Design/methodology/approach
By integrating the methods of econometric and text mining, this study analyzed the content of 113,917 headlines published by 126 official accounts from the day account being created to May 12, 2016. Hierarchical regression was used to investigate the effects of headline features, account ownership type and stock market volatility on the attraction of online financial articles.
Findings
The empirical results show that sentiment, length, domain specificity and language intensity in a headline are significantly associated with the attraction of an online financial article. In addition, the relative and moderating roles of stock market volatility and account ownership type were also explored, showing significant moderating effects on the relationship between sentiment and online article attraction.

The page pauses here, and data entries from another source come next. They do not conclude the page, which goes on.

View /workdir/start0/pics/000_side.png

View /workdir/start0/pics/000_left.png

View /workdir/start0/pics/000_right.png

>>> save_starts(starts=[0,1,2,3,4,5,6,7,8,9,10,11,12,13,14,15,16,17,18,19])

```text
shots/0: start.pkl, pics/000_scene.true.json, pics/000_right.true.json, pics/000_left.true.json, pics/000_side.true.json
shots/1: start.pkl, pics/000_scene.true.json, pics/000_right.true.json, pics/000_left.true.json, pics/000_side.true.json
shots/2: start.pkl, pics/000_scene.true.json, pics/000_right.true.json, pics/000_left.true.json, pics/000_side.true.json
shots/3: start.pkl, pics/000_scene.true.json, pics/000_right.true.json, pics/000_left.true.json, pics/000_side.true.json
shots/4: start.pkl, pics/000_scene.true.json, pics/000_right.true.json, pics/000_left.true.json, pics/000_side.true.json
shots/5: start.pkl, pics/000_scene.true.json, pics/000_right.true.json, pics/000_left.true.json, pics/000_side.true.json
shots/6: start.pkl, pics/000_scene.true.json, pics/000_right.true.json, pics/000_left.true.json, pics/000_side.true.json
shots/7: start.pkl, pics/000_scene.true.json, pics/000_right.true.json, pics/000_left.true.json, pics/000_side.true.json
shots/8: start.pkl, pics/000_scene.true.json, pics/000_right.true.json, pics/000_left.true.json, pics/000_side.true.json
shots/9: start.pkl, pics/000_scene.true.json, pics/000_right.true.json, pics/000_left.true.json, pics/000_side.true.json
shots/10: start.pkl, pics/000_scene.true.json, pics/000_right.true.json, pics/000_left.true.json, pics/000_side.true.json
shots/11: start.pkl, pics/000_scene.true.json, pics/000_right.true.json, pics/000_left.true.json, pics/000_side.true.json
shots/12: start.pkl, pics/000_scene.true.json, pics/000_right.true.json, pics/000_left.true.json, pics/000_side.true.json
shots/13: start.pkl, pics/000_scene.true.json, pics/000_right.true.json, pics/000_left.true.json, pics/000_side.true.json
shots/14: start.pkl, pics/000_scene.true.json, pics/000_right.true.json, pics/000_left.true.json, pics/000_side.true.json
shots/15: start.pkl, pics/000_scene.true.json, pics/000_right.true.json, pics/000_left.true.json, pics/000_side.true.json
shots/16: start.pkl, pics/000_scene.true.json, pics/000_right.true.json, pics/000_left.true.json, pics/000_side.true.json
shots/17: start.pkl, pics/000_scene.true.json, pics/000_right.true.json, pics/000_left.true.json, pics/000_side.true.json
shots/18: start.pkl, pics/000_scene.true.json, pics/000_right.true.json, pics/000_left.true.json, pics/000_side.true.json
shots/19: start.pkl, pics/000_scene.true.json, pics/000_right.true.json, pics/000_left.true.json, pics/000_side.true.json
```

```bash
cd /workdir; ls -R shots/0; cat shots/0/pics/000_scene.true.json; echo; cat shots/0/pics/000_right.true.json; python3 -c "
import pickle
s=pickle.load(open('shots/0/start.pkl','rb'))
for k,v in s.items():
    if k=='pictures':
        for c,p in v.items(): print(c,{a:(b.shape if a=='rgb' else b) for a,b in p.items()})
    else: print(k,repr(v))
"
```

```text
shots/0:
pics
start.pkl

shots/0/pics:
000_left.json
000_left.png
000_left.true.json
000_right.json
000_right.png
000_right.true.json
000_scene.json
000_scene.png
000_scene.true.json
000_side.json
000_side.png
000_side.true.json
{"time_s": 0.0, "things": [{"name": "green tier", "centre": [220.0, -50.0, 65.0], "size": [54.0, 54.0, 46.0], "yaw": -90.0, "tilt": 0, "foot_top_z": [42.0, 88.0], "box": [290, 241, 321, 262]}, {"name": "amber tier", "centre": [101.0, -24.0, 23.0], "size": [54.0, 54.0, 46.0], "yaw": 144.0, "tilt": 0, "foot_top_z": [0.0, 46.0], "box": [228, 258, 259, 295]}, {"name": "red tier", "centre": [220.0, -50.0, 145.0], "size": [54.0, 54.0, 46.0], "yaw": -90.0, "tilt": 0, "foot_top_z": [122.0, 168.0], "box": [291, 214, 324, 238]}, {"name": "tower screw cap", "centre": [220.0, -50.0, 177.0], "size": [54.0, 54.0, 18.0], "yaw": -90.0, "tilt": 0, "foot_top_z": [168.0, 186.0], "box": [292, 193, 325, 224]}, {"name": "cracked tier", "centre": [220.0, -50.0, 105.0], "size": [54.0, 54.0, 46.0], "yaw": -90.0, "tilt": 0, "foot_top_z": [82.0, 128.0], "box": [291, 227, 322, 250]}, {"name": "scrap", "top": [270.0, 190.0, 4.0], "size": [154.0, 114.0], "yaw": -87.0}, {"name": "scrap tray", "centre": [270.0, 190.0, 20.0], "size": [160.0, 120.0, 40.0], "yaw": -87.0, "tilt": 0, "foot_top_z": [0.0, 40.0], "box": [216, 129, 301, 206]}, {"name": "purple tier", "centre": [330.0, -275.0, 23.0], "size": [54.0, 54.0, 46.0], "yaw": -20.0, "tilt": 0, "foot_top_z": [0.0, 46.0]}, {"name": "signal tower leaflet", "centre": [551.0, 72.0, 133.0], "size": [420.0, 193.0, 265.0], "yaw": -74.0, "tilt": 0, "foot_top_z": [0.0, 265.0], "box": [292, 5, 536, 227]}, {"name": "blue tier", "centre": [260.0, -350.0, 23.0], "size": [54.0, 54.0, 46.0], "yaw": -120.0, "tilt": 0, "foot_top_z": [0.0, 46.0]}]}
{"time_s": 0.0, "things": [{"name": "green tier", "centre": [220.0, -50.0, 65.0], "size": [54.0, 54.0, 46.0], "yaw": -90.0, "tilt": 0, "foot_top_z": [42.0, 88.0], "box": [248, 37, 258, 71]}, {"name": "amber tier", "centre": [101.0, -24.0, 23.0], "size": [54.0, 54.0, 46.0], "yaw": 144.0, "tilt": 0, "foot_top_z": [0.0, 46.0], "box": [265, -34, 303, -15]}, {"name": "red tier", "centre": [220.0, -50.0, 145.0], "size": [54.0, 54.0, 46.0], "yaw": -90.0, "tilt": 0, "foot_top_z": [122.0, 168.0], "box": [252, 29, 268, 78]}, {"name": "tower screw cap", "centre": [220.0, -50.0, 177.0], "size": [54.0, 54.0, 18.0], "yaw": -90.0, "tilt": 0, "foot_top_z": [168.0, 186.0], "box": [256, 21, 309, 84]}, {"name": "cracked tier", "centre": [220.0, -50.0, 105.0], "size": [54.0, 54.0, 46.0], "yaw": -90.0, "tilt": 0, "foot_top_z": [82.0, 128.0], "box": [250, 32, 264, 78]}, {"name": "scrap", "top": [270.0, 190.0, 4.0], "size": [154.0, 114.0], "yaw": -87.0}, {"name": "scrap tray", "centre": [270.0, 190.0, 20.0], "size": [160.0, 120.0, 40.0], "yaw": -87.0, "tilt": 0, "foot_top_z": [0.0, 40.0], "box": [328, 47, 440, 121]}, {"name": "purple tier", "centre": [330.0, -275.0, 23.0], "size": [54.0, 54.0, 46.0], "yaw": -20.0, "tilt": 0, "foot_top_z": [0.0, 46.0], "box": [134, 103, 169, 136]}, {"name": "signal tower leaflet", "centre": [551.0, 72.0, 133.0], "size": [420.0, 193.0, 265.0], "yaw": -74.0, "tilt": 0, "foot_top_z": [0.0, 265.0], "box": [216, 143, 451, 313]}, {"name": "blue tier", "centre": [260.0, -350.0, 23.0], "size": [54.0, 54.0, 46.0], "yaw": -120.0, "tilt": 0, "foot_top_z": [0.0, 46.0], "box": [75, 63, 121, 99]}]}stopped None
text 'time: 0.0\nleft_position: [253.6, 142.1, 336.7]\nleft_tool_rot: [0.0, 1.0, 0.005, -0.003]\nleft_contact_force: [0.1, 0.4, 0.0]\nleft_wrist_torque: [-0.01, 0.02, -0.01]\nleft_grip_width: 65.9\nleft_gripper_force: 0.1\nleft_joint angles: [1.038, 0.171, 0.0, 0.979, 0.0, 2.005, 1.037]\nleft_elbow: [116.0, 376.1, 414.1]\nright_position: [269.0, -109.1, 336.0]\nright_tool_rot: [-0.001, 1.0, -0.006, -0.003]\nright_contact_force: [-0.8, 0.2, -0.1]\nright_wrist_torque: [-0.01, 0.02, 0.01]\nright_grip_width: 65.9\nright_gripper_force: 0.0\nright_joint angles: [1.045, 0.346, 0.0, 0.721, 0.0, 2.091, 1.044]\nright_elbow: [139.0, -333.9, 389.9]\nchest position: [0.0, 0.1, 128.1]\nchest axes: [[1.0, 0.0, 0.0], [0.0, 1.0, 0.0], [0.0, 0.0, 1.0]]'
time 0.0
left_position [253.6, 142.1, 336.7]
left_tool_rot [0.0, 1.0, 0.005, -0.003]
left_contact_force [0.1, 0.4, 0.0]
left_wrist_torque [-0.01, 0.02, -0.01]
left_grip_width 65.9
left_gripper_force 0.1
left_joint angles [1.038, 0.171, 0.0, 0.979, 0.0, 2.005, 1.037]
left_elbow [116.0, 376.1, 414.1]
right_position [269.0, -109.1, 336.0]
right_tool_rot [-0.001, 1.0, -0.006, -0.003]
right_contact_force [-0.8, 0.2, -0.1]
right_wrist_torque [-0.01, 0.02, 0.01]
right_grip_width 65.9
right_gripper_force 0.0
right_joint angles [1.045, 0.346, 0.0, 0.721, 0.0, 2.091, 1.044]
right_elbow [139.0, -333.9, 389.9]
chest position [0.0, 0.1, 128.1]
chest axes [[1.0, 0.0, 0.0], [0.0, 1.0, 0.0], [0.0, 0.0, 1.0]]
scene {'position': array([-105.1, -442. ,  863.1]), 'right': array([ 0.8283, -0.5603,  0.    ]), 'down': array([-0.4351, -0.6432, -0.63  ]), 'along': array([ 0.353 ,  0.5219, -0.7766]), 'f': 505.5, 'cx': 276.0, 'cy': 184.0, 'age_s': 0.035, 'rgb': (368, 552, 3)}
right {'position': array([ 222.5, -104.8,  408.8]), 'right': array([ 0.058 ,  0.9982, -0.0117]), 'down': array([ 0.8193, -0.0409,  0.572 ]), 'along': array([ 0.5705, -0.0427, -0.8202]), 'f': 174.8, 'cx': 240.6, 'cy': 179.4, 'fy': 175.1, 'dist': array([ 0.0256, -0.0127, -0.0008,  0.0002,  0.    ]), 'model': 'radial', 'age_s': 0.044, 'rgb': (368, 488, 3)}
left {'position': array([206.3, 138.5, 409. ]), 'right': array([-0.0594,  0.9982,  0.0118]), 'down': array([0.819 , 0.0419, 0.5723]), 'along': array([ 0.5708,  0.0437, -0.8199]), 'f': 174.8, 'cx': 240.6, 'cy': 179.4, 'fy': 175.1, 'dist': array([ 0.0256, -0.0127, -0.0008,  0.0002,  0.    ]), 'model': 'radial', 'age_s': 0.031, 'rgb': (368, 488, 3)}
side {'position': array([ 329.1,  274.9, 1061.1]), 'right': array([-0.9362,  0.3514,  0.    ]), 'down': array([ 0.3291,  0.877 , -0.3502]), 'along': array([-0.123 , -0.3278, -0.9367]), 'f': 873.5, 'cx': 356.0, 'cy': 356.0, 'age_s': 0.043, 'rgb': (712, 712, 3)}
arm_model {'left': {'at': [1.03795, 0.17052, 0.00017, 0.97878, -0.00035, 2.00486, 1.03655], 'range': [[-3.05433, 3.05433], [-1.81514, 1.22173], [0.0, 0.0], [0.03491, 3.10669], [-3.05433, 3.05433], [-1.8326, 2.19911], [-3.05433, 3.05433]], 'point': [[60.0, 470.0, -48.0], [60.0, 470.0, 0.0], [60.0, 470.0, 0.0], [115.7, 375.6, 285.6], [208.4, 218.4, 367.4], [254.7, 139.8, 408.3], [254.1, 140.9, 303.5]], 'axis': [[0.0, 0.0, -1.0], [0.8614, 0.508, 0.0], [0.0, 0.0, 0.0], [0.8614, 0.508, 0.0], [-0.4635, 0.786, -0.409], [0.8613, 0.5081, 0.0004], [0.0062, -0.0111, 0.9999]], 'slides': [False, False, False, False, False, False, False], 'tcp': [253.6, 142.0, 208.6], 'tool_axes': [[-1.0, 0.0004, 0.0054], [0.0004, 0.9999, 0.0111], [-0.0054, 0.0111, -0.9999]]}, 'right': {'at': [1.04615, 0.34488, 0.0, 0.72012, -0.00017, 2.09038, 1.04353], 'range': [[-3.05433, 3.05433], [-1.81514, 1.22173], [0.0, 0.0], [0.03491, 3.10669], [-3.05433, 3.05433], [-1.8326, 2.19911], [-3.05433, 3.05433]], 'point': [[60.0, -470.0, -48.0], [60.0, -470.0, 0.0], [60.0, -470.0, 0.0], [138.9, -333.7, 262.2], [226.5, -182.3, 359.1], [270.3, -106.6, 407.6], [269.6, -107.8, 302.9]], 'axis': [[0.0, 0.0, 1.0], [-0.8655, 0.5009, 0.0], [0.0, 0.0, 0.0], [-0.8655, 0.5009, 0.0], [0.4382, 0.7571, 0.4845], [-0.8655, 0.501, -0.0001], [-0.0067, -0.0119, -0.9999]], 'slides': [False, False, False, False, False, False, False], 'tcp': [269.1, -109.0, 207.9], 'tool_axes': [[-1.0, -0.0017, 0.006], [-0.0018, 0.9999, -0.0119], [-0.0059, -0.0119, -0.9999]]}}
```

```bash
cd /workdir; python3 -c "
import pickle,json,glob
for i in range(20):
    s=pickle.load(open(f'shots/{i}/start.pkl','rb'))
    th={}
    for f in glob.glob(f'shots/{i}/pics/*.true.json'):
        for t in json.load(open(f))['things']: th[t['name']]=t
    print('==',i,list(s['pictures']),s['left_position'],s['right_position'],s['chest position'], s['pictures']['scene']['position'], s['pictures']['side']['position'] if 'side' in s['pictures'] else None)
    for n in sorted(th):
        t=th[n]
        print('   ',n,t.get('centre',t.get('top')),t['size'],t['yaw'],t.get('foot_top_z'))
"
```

Research limitations/implications
This study had several limitations. First, the sample data for this research were collected from one social media platform. While WeChat is the most popular social media application in China, it is just one of the many social media applications that can be used to publish online financial articles, and it differs from other social media applications greatly. This makes it hard to generalize the conclusions of the study. Future studies could compare the different features of headlines and their effects on the attraction of financial articles on different platforms. Second, in mining the characteristics of headline, this study only analyzed the influence of the sentiment, domain specificity, length and language intensity of the headline on article attraction. In future studies, in-depth analysis of the headline content could be conducted, such as the similarity between the body text and the headline, the theme and the sense of humor. However, the authors believe that these limitations do not have major negative implications for the results and contributions of this study.
Practical implications
From a practical perspective, this work could help official WeChat accounts to write better headlines for the articles they publish to attract more readers and fans and thus improve the value of their accounts, which would enable them to maximize the tangible benefits through differential pricing on advertisement placement.
Originality/value
The contributions of this study are as follows. First, the paper explored how headline sentiment influences article attraction and found that positive sentiment is negatively related to article attraction, while negative sentiment is positively related to article attraction. In addition, there is an inverted U-shaped relationship between the extent of negative sentiment and article attraction. Second, the paper investigates how headline domain specificity affects article attraction and there is an inverted U-shaped relationship between headline domain specificity and article attraction. Third, to the best of the authors’ knowledge, this is the first large-scale case study that explores the association between stock market volatility and the attraction of an online financial article.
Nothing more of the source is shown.